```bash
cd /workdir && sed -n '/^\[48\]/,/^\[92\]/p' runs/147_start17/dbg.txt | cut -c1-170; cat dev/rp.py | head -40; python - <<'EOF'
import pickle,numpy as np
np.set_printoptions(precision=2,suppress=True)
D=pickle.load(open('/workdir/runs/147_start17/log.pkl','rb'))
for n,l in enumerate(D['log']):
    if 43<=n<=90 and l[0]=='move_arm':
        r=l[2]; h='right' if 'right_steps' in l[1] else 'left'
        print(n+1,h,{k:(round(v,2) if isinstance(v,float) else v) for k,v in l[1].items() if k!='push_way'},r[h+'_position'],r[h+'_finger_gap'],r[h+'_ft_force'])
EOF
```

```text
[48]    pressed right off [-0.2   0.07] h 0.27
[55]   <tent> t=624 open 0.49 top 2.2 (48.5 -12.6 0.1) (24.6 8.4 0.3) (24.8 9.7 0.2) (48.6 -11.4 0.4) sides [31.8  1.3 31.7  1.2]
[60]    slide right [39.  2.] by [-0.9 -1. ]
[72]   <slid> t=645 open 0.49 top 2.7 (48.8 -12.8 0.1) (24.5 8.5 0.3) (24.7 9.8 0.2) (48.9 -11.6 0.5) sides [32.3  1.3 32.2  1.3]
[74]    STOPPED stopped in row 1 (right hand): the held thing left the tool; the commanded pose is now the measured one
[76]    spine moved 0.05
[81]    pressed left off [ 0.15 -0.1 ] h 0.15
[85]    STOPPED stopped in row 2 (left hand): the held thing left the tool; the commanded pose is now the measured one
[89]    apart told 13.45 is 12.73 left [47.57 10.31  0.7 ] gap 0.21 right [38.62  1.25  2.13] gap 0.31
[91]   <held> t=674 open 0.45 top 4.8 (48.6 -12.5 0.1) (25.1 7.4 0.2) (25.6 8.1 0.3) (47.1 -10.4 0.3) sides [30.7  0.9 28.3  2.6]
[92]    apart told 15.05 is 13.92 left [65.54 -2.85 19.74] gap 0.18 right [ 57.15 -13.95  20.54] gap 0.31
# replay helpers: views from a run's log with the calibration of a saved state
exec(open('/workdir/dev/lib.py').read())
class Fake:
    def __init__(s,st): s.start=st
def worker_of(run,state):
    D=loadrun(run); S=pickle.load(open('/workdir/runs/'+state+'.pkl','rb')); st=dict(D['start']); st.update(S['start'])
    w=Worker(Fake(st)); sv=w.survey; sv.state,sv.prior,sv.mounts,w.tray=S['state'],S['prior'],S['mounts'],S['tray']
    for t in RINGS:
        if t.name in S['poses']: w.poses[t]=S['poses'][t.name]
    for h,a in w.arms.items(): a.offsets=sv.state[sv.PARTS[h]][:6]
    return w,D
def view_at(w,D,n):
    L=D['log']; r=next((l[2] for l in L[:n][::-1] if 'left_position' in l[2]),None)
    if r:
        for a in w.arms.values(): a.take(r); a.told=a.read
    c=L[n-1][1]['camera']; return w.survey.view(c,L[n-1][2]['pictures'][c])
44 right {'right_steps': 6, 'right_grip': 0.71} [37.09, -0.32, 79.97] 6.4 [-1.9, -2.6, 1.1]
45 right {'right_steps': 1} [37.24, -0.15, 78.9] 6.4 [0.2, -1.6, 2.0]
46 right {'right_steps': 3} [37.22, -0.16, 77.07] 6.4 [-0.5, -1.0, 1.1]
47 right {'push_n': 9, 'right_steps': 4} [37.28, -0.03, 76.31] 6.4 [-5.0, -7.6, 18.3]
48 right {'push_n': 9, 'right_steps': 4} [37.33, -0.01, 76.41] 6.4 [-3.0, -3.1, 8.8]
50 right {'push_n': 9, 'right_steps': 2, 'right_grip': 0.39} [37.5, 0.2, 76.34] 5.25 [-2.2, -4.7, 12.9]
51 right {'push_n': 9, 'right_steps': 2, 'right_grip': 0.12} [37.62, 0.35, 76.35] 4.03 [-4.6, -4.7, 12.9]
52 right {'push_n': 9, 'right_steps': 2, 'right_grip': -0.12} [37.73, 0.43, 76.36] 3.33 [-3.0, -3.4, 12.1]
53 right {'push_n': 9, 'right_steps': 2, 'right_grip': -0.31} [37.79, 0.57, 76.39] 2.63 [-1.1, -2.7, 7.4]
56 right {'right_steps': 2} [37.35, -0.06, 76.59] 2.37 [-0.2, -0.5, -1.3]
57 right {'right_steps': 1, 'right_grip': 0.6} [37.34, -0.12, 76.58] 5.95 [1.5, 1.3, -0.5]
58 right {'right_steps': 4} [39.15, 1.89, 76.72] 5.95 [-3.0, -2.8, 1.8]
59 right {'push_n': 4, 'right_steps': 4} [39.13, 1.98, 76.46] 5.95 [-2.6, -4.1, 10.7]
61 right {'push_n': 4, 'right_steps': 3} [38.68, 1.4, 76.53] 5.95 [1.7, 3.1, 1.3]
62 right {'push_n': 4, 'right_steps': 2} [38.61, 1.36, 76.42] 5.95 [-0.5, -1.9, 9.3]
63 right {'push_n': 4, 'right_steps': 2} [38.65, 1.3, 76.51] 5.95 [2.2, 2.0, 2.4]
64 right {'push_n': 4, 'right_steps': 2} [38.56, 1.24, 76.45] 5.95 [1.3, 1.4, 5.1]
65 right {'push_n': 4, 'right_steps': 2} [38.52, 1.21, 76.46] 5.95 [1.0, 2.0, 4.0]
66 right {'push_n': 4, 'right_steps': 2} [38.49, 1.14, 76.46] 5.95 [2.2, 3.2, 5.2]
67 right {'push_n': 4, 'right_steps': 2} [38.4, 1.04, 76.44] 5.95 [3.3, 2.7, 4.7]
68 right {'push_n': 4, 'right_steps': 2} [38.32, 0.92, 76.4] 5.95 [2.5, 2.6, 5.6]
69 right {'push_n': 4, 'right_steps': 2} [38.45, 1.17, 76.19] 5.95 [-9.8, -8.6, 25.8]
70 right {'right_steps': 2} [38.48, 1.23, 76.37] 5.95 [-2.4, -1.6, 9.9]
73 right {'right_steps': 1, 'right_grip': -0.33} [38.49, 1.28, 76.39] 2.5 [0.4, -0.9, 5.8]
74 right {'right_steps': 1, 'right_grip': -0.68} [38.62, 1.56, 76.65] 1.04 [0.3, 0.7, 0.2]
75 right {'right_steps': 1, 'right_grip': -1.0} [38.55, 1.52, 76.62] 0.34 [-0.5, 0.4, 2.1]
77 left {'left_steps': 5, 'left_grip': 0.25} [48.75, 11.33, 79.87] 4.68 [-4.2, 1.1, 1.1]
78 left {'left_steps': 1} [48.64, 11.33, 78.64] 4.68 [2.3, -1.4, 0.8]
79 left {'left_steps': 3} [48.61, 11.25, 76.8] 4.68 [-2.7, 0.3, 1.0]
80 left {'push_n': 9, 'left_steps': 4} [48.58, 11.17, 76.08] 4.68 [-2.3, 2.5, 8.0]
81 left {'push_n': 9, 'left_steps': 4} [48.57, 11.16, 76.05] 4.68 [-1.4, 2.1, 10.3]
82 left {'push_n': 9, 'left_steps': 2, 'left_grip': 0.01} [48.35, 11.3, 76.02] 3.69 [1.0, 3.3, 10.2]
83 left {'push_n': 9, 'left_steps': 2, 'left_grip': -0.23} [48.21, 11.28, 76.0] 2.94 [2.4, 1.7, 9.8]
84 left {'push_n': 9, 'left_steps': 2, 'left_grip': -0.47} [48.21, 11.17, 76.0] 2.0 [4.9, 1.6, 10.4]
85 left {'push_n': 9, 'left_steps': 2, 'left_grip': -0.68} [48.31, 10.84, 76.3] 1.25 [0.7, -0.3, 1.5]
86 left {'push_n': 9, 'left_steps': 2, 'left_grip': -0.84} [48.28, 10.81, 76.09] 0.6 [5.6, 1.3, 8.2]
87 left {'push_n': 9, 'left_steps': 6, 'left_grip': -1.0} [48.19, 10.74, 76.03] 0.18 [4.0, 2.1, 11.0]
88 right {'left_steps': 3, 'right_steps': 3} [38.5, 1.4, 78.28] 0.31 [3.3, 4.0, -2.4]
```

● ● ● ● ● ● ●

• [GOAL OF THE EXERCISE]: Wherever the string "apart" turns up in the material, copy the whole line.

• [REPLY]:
[89]    apart told 13.45 is 12.73 left [47.57 10.31  0.7 ] gap 0.21 right [38.62  1.25  2.13] gap 0.31
[92]    apart told 15.05 is 13.92 left [65.54 -2.85 19.74] gap 0.18 right [ 57.15 -13.95  20.54] gap 0.31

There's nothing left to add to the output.